The levers do not generalise across scale
Measured 2026-07-17 (see Where “No Server, No Cloud Bill” Stops Being True), the levers split into two kinds, and this is the load-bearing distinction:
- Levers that shrink the problem — transfer learning, input resolution, subset/downsampled datasets — work at every scale, because they change what is being trained.
- Levers that speed up the run — AMP, dataloading, LR schedules — fail at ImageNet scale, because no realistic multiplier on a laptop bridges the ~46× gap to a reference recipe.

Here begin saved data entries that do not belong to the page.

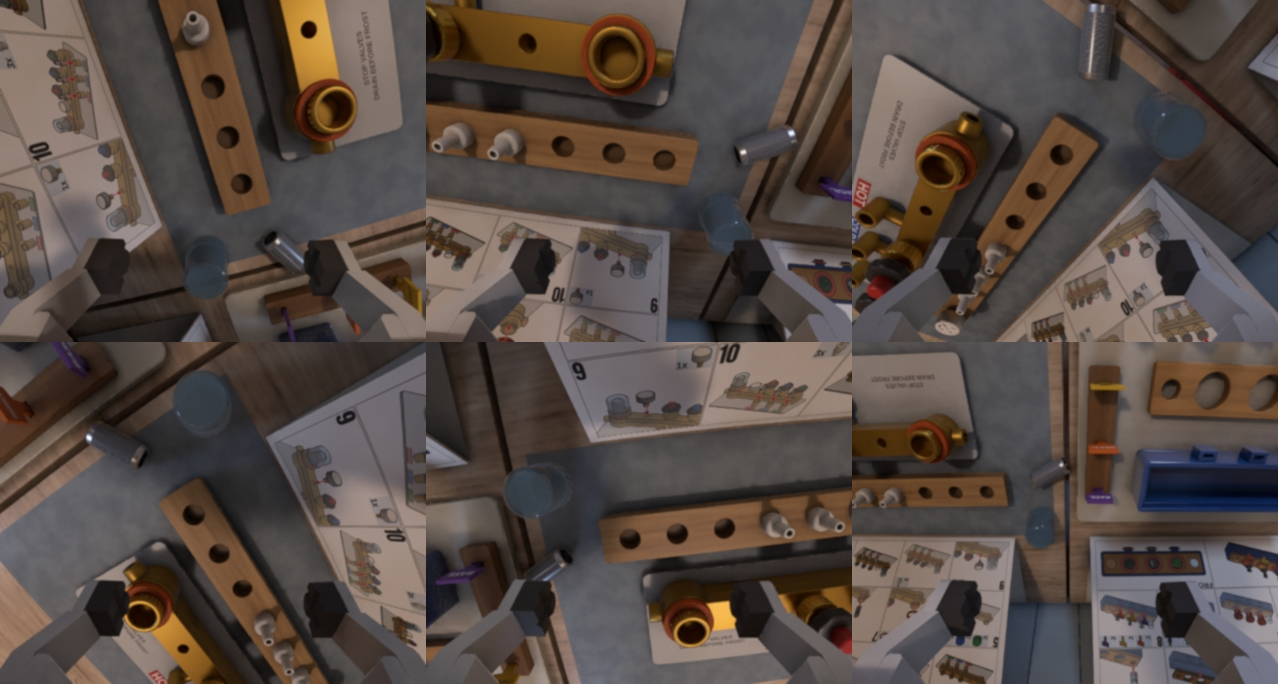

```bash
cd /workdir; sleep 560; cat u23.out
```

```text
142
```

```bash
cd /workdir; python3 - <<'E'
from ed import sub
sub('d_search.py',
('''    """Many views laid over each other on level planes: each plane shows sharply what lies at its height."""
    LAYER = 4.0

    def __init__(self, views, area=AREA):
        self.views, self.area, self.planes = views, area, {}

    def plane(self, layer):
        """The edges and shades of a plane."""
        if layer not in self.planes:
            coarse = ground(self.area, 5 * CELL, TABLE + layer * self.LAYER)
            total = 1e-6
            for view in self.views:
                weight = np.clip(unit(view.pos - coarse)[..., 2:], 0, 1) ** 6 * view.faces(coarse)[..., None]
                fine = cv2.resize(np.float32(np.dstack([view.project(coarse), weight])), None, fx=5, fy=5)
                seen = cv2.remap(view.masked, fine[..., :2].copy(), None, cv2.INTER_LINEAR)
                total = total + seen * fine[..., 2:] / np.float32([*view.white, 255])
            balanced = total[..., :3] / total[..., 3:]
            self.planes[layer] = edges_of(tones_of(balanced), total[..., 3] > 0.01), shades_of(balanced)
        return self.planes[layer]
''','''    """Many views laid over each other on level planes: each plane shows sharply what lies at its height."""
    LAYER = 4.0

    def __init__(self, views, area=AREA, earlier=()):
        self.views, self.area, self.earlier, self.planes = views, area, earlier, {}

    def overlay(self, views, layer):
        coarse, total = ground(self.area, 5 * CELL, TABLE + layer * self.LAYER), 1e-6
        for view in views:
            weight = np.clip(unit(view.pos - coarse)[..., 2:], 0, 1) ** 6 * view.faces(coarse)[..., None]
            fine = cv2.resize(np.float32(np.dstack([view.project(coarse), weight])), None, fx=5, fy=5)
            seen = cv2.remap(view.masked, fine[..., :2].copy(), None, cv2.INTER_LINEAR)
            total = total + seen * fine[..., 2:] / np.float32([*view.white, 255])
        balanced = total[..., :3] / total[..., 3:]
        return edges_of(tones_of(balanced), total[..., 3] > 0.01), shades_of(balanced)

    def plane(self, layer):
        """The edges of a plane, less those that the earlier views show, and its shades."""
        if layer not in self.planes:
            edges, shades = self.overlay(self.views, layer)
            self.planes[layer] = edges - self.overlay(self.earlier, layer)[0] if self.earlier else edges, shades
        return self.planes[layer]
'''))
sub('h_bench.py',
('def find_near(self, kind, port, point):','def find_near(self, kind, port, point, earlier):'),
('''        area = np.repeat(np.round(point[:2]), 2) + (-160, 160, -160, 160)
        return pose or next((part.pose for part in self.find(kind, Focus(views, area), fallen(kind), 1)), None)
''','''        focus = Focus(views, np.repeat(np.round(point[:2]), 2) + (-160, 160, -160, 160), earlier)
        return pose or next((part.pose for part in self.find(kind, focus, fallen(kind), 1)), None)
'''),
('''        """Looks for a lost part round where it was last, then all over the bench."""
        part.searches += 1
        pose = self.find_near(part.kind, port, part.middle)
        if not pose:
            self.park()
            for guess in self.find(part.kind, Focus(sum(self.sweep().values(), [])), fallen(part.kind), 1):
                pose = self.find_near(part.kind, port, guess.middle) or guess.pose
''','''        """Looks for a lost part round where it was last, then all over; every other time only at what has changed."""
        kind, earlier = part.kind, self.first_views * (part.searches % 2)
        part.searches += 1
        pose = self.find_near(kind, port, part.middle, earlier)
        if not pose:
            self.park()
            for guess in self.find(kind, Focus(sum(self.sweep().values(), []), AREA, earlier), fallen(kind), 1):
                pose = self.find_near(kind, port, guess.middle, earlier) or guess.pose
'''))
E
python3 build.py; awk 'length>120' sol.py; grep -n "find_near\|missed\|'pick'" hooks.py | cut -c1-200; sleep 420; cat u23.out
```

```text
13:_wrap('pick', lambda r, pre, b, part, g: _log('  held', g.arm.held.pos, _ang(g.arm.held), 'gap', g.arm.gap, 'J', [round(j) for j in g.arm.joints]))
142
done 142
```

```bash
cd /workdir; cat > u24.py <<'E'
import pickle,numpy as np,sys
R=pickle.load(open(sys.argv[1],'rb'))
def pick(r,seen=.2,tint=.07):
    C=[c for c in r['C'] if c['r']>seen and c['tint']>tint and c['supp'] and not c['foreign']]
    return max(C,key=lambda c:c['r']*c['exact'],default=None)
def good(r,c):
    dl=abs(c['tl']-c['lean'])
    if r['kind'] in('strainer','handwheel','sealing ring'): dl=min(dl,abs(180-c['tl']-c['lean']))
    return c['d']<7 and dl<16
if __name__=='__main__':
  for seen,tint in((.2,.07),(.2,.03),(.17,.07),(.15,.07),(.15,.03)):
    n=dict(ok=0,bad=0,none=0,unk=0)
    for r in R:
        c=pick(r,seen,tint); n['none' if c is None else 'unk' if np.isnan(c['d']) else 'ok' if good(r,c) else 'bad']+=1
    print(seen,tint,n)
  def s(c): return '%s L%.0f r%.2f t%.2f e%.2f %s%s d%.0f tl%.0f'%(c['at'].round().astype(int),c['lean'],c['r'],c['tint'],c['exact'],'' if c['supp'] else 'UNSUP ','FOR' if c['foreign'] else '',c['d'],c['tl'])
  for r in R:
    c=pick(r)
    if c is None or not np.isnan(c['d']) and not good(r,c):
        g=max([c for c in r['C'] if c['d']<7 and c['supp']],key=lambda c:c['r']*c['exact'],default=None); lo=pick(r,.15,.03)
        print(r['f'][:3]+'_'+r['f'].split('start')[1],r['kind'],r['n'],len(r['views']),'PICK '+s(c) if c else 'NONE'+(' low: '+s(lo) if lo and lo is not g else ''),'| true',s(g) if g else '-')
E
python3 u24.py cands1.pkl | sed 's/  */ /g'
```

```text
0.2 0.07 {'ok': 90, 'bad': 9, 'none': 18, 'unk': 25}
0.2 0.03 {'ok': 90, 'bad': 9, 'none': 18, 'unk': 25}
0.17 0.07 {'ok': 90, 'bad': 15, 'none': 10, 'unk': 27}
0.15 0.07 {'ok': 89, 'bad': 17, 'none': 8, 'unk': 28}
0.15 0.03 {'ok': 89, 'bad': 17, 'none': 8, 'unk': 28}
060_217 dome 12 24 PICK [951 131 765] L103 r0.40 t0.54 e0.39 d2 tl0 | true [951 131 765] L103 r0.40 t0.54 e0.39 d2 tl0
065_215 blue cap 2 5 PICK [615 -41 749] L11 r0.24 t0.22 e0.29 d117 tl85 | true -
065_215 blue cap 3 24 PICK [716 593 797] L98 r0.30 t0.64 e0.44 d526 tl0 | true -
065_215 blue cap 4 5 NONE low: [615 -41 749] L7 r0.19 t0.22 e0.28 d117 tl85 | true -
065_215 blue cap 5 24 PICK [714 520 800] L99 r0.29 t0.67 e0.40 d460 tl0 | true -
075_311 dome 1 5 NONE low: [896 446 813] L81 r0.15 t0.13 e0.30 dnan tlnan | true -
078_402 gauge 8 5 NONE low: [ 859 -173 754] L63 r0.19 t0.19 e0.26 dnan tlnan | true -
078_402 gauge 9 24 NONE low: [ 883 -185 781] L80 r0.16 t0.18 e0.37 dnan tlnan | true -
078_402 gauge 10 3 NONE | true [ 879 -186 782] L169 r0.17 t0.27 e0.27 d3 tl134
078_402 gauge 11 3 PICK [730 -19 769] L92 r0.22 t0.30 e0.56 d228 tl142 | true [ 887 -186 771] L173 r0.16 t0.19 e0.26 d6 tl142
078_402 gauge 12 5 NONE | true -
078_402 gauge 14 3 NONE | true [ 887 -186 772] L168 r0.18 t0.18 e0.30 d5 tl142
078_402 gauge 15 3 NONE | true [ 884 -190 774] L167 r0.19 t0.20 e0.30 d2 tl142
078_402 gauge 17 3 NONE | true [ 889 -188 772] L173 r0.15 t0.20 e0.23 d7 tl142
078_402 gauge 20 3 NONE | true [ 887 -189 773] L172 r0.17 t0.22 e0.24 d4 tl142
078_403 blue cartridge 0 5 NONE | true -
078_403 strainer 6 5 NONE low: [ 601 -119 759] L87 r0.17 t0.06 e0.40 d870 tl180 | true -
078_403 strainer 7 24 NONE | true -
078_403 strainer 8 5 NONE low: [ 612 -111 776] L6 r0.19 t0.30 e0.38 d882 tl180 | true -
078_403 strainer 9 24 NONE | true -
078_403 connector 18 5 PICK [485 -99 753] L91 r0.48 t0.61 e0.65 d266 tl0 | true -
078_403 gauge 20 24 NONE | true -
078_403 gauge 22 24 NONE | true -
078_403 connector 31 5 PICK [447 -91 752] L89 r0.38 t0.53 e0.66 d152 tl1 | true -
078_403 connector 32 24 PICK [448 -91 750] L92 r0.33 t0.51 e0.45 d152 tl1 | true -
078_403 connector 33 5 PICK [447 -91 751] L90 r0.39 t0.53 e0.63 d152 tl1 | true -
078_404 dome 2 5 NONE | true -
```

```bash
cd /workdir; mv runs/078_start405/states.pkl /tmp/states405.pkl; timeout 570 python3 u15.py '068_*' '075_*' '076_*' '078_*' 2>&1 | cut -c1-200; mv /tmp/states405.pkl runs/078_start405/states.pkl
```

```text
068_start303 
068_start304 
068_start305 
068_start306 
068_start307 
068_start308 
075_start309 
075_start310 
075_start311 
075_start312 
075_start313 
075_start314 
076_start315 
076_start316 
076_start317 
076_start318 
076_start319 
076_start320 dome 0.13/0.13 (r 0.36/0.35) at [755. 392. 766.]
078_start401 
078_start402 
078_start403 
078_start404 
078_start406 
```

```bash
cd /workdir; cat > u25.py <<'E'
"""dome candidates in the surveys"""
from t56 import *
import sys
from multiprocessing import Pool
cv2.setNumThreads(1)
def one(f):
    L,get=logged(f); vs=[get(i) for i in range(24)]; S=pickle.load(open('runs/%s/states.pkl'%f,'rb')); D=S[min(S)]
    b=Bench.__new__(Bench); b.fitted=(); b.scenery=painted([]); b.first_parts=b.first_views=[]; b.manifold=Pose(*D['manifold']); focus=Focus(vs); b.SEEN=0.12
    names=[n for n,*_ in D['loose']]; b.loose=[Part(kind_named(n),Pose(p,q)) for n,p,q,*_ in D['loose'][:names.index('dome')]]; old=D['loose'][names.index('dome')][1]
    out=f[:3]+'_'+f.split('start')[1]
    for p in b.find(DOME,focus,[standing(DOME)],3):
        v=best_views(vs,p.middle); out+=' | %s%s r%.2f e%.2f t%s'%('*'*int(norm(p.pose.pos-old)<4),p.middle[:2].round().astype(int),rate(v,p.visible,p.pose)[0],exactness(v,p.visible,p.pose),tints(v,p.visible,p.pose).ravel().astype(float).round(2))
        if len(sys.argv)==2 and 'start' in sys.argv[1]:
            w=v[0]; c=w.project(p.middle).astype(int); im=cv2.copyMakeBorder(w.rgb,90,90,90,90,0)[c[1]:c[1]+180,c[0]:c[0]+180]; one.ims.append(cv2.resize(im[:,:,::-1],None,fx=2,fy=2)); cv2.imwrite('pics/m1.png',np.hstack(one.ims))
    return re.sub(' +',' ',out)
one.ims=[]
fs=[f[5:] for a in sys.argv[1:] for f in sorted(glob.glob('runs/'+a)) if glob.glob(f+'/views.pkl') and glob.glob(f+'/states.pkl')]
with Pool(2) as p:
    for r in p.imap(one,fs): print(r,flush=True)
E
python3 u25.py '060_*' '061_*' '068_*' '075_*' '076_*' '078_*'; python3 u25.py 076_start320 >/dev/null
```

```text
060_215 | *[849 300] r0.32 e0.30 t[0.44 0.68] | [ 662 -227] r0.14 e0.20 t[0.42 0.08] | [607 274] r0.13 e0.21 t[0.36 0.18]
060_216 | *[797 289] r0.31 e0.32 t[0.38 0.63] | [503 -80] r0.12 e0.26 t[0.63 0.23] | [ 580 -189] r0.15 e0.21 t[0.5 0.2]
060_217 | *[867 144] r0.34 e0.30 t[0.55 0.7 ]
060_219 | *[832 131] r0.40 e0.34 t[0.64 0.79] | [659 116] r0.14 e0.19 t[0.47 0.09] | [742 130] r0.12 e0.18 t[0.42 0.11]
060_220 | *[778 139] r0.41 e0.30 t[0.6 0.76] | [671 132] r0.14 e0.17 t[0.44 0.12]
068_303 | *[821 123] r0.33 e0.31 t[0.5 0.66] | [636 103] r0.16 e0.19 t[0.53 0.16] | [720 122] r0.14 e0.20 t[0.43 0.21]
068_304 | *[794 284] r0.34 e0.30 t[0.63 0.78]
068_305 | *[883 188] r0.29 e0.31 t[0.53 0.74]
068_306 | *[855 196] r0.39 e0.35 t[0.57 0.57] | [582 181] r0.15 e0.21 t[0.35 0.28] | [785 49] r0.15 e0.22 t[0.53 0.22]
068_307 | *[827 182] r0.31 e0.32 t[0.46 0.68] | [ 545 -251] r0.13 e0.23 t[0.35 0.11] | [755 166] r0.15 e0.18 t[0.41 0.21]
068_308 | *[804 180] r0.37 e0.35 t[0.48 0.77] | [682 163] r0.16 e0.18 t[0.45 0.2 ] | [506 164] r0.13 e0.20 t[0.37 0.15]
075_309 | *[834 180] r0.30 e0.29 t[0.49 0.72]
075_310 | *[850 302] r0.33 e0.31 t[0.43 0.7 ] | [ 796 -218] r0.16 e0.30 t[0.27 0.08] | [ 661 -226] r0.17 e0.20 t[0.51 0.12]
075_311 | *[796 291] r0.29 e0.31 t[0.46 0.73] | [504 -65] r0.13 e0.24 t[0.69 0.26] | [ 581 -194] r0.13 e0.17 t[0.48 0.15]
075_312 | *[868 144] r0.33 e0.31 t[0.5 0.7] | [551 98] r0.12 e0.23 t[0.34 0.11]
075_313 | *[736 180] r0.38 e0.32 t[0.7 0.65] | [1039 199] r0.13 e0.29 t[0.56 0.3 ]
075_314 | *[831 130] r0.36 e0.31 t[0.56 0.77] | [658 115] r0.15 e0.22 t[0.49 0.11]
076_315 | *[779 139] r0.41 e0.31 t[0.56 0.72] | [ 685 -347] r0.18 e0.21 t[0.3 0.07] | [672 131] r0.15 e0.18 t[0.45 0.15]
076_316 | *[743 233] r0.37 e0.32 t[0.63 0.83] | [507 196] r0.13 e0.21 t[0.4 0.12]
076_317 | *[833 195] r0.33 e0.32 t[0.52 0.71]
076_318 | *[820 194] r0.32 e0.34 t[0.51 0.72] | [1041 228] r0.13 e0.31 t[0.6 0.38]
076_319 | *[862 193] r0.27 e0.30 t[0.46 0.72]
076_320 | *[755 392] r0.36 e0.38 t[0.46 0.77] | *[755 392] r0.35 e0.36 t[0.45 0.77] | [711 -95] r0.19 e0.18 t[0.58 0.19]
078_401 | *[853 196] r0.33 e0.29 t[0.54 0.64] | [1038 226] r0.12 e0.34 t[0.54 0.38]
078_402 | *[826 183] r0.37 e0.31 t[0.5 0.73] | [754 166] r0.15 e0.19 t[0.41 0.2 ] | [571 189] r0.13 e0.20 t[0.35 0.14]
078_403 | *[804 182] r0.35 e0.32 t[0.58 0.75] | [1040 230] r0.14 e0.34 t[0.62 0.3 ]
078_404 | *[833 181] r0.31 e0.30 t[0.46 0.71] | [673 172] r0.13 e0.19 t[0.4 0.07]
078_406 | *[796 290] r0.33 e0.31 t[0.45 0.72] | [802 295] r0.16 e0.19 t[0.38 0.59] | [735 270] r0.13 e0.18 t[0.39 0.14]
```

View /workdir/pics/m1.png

| Lever | CIFAR scale | ImageNet scale on an M4 laptop |
|---|---|---|
| Transfer learning | 2×, nice-to-have | load-bearing — it IS the answer. Measured ~20,600× |
| Partial unfreeze vs full | rarely worth it | 94.91% vs 94.65% at 52% of wall-clock |
| Input resolution | minor | load-bearing — 7.6× measured (64 px vs 224 px) |
| Efficient architecture | helpful | insufficient + misleading (cheap per step, trained 4–36× longer) |
| Mixed precision (AMP) | 2–3× on NVIDIA | ~6% on MPS — measured |
| Dataloading (FFCV/DALI) | irrelevant | irrelevant on a laptop (18× headroom); binding on free-tier vCPUs |
| One-cycle / early stop | 33% | real but bounded |
| Distillation | “accurate, not cheap” | increases cost (MNv4: 2000 epochs) |
| Subset datasets | trivial | load-bearing — the practical answer |
The levers, roughly by impact
- Transfer learning over from-scratch — the biggest lever, by orders of magnitude. Measured: 69 days to pre-train vs 4.83 min to fine-tune (~20,600×), and +60.1 accuracy points over random init at identical cost — see the ratio section below. Kornblith et al. (arXiv:1805.08974) found fine-tuning beat logistic regression in 179/192 and beat random init in 189/192 dataset×model combinations. Transferred features help almost regardless of task distance (Yosinski et al., NeurIPS 2014, arXiv:1411.1792).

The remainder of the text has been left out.